Purpose: To examine the clinical impact of cardiorespiratory fitness (CRF) and improvements in CRF after cardiac rehabilitation (CR) in heart failure (HF) patients for their risk of all-cause mortality and unplanned hospitalization. Secondly, to investigate possible factors associated with the absence of improvement in CRF after rehabilitation.
Methods: We included 155 HF patients receiving CR between October 2009 and January 2015. Patients performed an incremental bicycle test to assess CRF through peak oxygen uptake (VO2-peak) before and after CR-based supervised exercise training. Patients were classified as responders or non-responders based on pre-to-post CR changes in VO2-peak (>=6% and <6%, respectively). Cox proportional hazards models evaluated all-cause mortality and unplanned hospitalization during 5 years of follow-up. Patient characteristics, HF features and co-morbidities were used to predict changes in VO2-peak using logistic regression analysis.
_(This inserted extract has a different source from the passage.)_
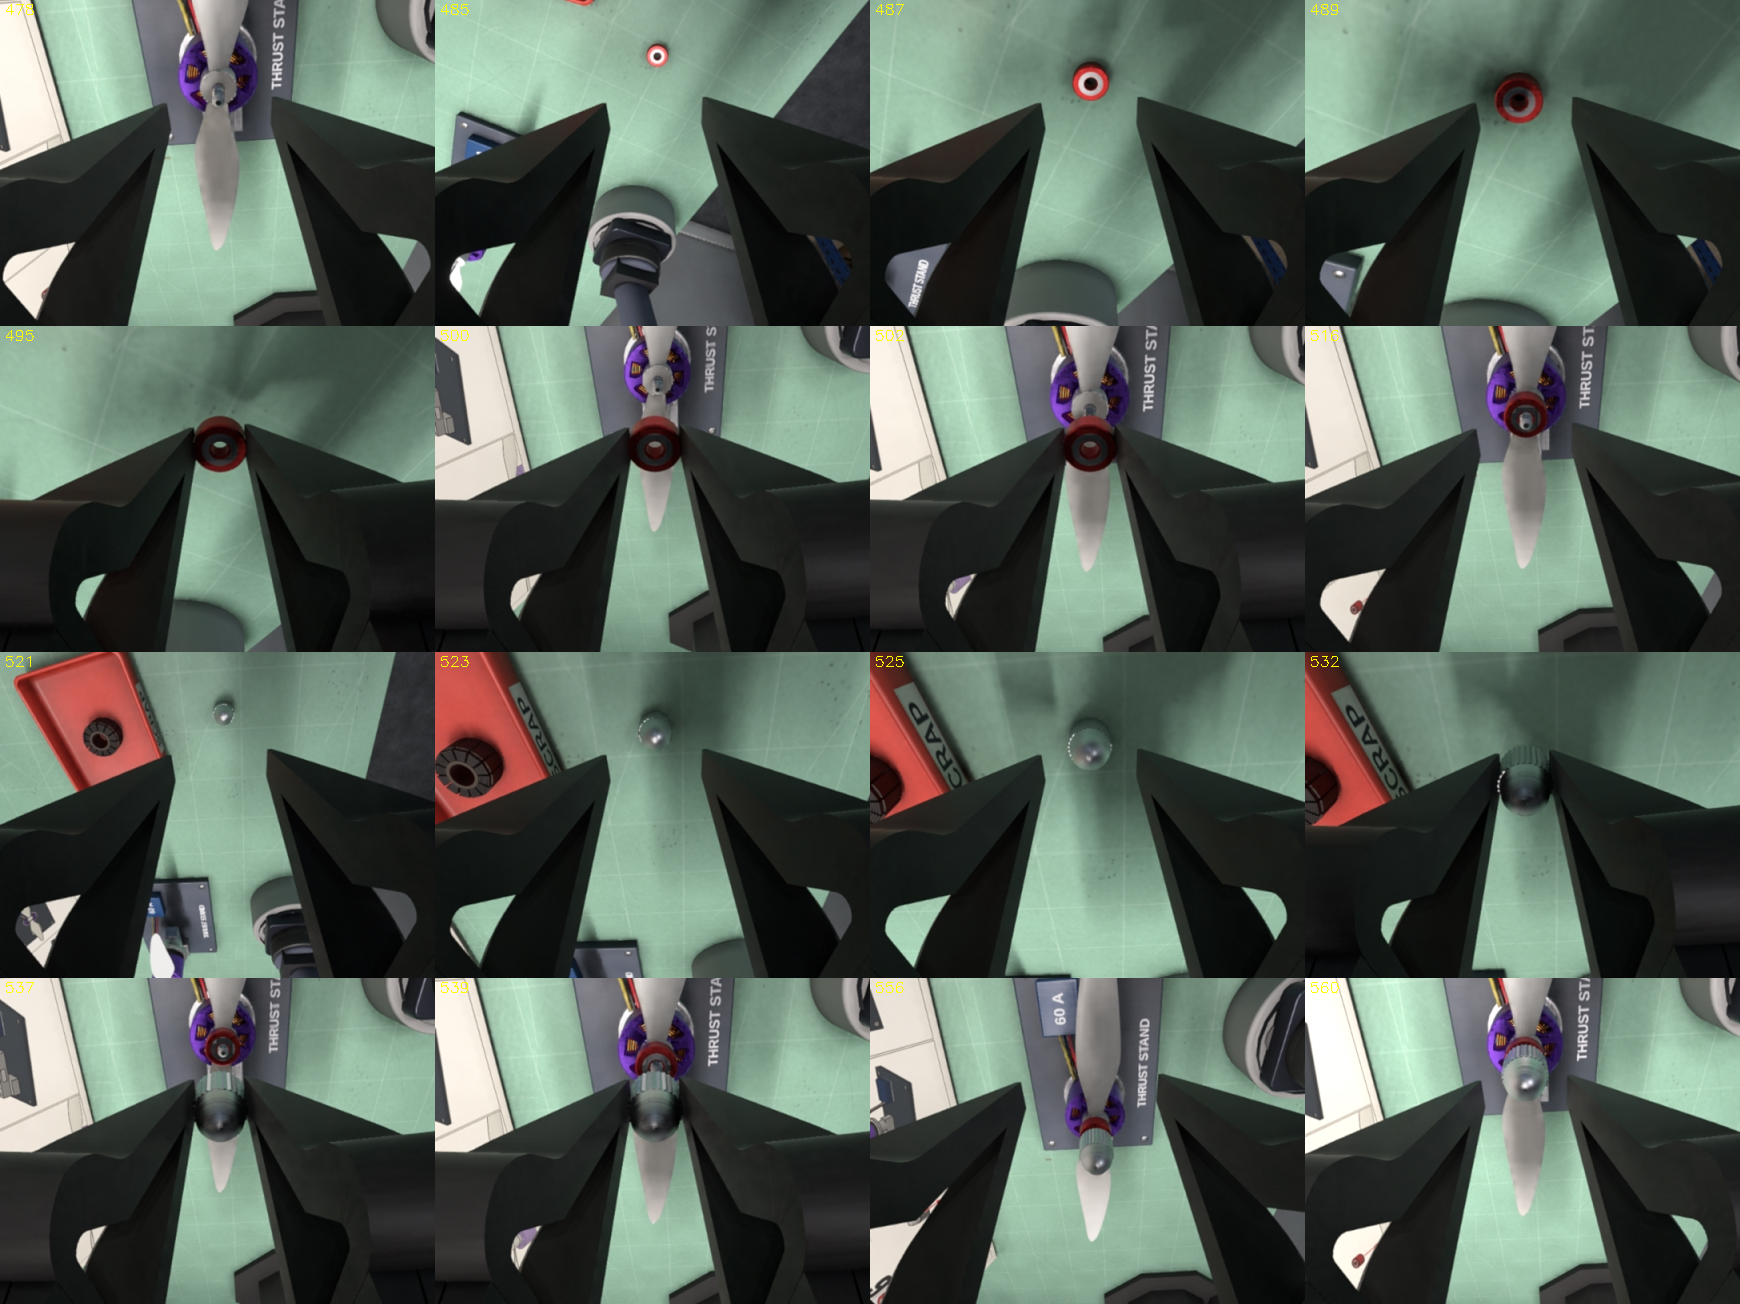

Results: Seventy HF patients (45%) were classified as responder. Non-responders had a significantly higher risk of all-cause mortality or hospitalization (HR = 2.15, 95% CI = 1.17-3.94) compared to responders. This was even higher in non-responders with low CRF at baseline (HR = 4.88, 95% CI = 1.71-13.93). Factors associated with non-response to CR were age (OR = 1.07/year, 95% CI = 1.03-1.11), baseline VO2-peak (OR = 1.16/ml/min/kg, 95% CI = 1.06-1.26) and adherence to CR (OR = 0.98/percentage, 95% CI = 0.96-0.998).
Conclusion: Independent from baseline CRF, the inability to improve VO2-peak by CR doubled the risk of death or unplanned hospitalization. The combination of lower baseline CRF and non-response was associated with even poorer clinical outcomes. Especially older HF patients with higher baseline VO2-peak and lower adherence have a higher probability of becoming a non-responder.